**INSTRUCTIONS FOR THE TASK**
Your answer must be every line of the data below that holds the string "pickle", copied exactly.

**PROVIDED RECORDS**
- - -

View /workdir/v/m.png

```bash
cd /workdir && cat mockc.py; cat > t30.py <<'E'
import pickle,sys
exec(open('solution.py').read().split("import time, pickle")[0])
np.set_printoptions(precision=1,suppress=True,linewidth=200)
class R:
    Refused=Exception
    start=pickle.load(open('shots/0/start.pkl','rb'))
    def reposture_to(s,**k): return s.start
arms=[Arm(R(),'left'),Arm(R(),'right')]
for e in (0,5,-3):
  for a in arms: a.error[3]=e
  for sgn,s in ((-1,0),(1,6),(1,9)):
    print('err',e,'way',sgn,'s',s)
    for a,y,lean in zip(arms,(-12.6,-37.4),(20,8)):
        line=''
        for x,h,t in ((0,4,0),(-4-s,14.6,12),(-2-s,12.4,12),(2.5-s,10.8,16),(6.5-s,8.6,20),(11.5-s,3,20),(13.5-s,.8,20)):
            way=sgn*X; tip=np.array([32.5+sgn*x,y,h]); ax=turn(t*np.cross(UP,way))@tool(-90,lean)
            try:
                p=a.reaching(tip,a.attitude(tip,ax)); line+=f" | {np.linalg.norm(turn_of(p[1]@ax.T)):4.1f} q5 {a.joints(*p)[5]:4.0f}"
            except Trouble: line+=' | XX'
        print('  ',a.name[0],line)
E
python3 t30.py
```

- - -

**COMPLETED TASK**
import pickle,sys
exec(open('solution.py').read().split("import time, pickle")[0])
    start=pickle.load(open('shots/0/start.pkl','rb'))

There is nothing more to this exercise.